I reached the top of the bluff by the usual casting of arms and legs into odd positions. Pieces of dirt and moss attached themselves to me, wanting to claim me and overrun me, it seemed. A second bluff appeared above, then a third: like color plates in an illustrated book. The plot always seems to quicken at the end, and the stream always steepens (at least, the stream always does here, where the slope of the stateline ridge has a certain typical profile). Soon the streambed had dwindled to a slight indentation that barely took on the shape of a draw. Here was the magical place where gravity pulls the water right out of the ground. I looked up the slope at a mass of deep, snarled (maybe even snarling) vegetation interspersed with decorative boulders and rotting treetrunks. The mountain wasn’t going to yield without a fight.
This part at least felt safer, since the brush had such a tight grip on me that falling down the mountain was impossible. But even placing my foot on the ground was a bit of a challenge. I extended my toe toward a disorganized jumble, probing to make sure a bottomless hole wasn’t lurking. Working along, I pushed aside briers and scooted over a slimy log.

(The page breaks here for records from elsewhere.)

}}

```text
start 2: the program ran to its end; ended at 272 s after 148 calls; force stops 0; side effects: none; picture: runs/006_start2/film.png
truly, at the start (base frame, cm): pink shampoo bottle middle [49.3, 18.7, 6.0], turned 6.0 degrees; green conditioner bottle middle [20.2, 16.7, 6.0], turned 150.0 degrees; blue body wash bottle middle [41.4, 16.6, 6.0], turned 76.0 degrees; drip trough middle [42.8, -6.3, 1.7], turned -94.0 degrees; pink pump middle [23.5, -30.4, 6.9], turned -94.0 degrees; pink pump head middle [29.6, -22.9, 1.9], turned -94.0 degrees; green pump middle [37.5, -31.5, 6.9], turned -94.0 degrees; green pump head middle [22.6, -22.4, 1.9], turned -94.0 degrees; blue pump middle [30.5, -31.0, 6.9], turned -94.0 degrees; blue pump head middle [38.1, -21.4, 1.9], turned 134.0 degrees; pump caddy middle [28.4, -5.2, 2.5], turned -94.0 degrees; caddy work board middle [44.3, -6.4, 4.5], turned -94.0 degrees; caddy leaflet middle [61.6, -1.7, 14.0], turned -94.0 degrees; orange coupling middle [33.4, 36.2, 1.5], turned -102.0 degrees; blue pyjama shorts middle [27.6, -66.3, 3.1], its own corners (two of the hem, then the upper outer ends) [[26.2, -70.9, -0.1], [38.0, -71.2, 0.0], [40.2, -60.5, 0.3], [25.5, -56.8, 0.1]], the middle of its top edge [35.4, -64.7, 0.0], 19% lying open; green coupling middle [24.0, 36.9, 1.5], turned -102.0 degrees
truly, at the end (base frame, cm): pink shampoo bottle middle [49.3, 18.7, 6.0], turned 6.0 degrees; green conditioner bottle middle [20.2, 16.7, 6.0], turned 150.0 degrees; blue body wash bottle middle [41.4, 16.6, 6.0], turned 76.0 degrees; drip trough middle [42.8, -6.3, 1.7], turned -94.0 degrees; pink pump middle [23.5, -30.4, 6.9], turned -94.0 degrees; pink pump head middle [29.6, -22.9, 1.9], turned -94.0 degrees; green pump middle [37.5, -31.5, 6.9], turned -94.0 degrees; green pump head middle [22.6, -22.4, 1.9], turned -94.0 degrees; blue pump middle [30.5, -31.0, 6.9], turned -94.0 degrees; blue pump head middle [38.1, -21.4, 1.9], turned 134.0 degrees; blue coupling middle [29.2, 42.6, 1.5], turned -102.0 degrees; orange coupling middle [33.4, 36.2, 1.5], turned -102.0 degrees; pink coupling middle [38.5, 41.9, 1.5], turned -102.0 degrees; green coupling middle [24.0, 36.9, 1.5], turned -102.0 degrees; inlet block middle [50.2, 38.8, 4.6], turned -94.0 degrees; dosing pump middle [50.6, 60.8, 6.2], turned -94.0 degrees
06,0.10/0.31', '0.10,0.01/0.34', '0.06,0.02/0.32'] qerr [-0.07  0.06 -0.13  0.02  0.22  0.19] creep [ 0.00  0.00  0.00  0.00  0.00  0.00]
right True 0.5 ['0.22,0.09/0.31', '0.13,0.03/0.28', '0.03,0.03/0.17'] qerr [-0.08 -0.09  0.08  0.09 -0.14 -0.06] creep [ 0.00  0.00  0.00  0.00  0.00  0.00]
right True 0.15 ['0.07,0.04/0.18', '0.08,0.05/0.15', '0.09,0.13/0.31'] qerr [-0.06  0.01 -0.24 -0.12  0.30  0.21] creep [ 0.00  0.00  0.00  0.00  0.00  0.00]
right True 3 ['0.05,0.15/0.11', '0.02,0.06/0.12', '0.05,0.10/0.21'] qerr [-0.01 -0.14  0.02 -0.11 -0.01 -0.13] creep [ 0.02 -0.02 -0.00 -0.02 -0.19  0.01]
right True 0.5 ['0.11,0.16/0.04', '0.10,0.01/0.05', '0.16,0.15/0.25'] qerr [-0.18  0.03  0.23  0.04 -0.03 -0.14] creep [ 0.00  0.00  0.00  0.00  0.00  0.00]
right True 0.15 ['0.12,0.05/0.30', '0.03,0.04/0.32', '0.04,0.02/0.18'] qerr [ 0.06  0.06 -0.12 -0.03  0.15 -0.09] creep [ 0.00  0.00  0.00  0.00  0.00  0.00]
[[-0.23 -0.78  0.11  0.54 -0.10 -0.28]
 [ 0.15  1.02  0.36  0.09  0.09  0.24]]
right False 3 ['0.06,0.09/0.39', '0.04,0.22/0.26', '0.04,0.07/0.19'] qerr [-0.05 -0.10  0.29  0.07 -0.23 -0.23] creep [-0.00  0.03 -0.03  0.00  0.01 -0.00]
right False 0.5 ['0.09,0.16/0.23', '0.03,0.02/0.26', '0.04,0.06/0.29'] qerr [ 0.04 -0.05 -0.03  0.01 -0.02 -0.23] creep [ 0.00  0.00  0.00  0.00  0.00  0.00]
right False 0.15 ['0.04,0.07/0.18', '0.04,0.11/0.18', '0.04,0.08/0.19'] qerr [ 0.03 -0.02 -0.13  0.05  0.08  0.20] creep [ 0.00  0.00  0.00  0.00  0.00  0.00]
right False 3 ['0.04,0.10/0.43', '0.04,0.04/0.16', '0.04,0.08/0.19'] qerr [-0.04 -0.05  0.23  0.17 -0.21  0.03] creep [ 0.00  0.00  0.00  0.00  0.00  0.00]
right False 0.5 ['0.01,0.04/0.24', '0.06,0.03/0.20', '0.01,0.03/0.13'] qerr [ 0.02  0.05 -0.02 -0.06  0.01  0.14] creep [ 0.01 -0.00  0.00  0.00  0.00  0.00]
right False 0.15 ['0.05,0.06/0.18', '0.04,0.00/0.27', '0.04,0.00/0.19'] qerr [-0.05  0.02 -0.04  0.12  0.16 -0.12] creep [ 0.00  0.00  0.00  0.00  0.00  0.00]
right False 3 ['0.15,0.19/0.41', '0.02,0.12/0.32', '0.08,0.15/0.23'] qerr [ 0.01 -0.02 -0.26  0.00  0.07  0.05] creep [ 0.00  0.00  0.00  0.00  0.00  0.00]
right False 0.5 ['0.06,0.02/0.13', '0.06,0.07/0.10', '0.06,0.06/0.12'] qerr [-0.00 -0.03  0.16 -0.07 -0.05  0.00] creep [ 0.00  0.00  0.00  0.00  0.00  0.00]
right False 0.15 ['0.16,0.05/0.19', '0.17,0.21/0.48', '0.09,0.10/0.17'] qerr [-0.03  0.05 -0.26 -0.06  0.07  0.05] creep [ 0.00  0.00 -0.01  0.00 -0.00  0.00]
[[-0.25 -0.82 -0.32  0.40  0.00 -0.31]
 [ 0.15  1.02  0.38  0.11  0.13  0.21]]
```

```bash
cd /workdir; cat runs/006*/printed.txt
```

But this was actually sort of fun. I could imagine a simulation of this obstacle course in a children’s amusement park—a tamer version, minus thorns—next to the rooms full of plastic balls for them to crawl through and hanging ropes to climb on.
At last, the jungle spat me out onto the A.T. No one was there to congratulate me or marvel at my disheveled appearance. I strolled along to the “real” Bunion for lunch, thinking about how sometimes it is best to adventure alone. You come more under the spell of things. But at the same time, at least on that particular day, it seemed a bit lonely, maybe because I had often been there with other people.
Eating my sandwich and my apple, I gazed over at the human ants swarming on the “tourist” Bunion and admired the Class 3 route that I had climbed with Chris, seen here in spiky profile. After a drowsy hour, the warm sun beaming down on my head, it was time to pick myself up and walk back down the A.T. to the jumping-off point for the east fork of Porters Creek. This was where by pure chance the hiking club had come down the day after a tremendous washout. It is always a bit hard even for a dedicated bushwhacker to take those first few steps off the comfort of the trail, a task somewhat harder to do on my own, but off I went.
Down through the steep open hardwoods, footfalls crashing between trees, boulders, vines. Down and down and down. After a bit I saw below me the brightness twinkling between the trees, the openness of the washout.
When I came to the edge of the scar, I was amazed to see how much the place had changed over the course of seven years or so. The vegetation had grown up dramatically. The marks of the flood could still be seen—the chiseled sides of the draw, the heaps of broken rock. But it no longer looked like a wasteland. The green genius of the plant world had been hard at work.
I began to pick my way down the rubble. And then, as I entered the new growth, something pricked my arm, and I realized it was solid blackberries. What the hell! Oh well, at least it was something living and growing.